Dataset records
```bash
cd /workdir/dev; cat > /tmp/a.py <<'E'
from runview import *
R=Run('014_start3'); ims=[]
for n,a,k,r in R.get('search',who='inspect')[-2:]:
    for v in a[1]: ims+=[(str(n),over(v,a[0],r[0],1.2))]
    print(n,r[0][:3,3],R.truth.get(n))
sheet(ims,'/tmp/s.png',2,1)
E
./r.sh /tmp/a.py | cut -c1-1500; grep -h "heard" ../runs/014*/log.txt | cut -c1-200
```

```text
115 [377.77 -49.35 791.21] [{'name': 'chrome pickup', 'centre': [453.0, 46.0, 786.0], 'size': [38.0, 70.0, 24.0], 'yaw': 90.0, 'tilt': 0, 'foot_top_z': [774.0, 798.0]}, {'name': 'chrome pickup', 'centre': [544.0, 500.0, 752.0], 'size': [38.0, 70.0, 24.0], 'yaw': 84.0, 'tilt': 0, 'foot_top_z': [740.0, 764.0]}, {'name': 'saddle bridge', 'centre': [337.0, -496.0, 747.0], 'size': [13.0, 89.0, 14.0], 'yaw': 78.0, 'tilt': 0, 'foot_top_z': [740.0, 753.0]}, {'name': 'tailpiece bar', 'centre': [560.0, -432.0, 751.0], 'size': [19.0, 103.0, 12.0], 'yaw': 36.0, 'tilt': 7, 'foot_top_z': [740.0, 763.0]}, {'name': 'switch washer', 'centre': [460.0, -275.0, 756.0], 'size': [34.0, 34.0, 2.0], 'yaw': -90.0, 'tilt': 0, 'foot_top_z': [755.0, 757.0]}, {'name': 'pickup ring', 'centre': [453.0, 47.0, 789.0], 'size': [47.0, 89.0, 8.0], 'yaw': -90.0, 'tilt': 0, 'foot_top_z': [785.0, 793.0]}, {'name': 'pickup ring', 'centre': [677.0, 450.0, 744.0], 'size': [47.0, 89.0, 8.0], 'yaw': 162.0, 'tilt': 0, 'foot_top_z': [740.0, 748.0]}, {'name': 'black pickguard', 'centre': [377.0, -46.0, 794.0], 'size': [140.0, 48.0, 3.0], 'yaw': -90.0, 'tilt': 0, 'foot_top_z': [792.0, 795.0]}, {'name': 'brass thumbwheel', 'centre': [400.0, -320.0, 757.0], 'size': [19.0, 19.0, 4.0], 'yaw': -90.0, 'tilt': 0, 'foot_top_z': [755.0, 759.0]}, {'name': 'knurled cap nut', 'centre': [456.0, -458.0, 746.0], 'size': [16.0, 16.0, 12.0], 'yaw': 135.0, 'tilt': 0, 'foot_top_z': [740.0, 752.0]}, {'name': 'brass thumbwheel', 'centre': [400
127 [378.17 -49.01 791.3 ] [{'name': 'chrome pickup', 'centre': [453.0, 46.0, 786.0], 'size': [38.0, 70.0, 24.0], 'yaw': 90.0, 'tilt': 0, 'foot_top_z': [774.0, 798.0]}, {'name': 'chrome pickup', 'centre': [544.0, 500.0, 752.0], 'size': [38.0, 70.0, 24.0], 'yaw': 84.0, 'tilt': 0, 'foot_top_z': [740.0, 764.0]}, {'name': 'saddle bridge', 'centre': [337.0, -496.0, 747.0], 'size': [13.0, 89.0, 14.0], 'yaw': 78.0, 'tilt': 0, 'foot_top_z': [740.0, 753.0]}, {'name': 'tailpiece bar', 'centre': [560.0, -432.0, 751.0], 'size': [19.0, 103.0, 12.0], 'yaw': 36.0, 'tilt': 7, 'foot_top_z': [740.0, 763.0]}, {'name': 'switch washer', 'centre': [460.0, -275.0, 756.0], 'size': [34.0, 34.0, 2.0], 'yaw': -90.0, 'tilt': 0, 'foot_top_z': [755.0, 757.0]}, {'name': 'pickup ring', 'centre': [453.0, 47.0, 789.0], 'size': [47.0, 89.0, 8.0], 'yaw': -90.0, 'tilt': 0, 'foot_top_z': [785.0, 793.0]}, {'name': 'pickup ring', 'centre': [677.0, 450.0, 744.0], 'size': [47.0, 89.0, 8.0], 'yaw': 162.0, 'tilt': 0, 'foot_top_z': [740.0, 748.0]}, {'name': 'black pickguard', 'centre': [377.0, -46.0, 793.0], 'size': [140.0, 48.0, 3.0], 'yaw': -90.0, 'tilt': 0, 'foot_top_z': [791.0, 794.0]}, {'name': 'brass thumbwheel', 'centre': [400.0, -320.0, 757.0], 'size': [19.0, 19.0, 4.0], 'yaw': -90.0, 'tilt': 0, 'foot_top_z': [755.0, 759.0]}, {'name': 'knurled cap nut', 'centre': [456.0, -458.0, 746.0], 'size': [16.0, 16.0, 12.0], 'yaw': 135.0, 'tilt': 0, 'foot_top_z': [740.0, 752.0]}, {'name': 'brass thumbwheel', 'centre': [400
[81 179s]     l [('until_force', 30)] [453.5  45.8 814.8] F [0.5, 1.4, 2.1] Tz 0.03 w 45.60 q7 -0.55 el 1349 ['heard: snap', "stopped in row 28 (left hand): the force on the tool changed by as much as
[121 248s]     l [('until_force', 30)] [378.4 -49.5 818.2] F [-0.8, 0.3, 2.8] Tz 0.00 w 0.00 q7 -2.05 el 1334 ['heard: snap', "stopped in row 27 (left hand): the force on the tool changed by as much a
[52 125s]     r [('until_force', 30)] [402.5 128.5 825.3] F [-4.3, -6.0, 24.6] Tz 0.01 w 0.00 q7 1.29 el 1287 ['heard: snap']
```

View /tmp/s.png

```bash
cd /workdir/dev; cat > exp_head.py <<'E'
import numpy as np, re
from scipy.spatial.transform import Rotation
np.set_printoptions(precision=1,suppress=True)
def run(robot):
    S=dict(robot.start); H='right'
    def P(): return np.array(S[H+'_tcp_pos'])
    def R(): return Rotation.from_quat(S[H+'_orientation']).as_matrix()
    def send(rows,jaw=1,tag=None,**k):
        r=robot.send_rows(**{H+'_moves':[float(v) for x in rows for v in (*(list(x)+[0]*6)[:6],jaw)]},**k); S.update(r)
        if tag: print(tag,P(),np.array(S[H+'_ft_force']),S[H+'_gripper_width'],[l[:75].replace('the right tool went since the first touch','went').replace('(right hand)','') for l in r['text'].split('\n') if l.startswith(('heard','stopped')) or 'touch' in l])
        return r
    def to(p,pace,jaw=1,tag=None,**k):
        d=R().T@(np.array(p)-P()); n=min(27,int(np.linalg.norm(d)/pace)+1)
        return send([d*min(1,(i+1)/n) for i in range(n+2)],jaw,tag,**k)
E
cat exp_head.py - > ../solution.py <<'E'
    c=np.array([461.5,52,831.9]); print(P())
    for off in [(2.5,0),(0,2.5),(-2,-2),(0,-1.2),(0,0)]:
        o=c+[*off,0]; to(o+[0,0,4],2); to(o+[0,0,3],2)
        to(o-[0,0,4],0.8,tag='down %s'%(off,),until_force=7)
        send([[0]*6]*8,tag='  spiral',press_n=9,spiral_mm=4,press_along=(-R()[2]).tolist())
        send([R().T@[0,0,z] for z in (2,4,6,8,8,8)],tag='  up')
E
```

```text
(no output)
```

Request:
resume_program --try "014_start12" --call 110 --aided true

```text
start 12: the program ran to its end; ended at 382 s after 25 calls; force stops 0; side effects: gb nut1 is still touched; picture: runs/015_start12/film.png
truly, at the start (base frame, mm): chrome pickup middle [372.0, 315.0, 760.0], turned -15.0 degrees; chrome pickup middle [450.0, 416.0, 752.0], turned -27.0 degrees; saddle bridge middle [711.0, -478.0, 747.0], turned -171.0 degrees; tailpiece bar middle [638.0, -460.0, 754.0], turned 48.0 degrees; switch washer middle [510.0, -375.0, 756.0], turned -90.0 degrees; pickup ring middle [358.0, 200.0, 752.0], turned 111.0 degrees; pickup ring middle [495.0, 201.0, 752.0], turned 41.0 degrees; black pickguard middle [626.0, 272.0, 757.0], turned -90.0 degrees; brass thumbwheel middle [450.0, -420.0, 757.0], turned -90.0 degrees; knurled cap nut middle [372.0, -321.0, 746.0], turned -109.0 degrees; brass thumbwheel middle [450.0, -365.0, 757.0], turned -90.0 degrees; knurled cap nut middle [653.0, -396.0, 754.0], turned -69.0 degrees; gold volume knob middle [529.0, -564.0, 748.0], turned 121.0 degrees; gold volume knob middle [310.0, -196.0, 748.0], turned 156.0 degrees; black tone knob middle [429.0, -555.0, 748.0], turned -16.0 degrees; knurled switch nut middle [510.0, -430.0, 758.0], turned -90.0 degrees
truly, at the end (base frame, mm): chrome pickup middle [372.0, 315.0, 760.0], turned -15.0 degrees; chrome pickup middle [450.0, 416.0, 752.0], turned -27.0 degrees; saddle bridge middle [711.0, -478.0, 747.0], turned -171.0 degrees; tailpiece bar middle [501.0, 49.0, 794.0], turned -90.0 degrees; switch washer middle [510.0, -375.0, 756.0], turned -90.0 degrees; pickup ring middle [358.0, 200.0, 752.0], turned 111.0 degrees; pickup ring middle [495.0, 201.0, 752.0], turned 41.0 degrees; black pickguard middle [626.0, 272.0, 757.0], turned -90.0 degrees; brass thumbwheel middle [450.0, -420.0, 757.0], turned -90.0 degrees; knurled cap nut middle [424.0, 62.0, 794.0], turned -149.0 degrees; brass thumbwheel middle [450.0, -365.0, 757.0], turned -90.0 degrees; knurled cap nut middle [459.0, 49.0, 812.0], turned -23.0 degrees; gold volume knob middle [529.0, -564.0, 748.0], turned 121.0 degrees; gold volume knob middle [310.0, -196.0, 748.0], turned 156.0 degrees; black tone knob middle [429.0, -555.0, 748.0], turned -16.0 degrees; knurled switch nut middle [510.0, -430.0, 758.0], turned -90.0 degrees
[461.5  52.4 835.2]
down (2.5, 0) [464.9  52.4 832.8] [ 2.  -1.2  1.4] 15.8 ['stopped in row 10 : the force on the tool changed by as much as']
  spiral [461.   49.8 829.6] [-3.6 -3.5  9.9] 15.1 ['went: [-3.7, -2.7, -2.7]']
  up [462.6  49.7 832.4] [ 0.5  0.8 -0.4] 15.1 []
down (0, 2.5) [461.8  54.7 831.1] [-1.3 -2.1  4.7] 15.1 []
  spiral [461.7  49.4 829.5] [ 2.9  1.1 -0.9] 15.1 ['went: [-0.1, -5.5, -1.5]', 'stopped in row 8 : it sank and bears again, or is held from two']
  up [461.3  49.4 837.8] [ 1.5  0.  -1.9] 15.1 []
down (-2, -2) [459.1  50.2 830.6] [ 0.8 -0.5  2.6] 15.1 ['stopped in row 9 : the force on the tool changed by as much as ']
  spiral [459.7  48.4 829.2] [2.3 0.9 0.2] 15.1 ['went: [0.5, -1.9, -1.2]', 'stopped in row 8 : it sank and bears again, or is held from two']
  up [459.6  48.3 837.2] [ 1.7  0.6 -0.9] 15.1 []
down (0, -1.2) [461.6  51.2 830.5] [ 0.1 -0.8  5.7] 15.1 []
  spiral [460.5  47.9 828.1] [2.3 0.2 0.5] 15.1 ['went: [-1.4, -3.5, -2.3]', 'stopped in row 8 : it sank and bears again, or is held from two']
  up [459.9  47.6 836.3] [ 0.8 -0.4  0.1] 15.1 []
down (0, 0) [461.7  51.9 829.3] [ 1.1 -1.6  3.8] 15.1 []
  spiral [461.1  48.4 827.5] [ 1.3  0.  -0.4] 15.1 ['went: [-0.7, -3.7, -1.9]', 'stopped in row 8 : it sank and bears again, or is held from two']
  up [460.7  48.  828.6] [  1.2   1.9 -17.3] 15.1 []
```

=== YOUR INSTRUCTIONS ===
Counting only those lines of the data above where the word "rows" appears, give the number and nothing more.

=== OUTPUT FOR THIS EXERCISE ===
2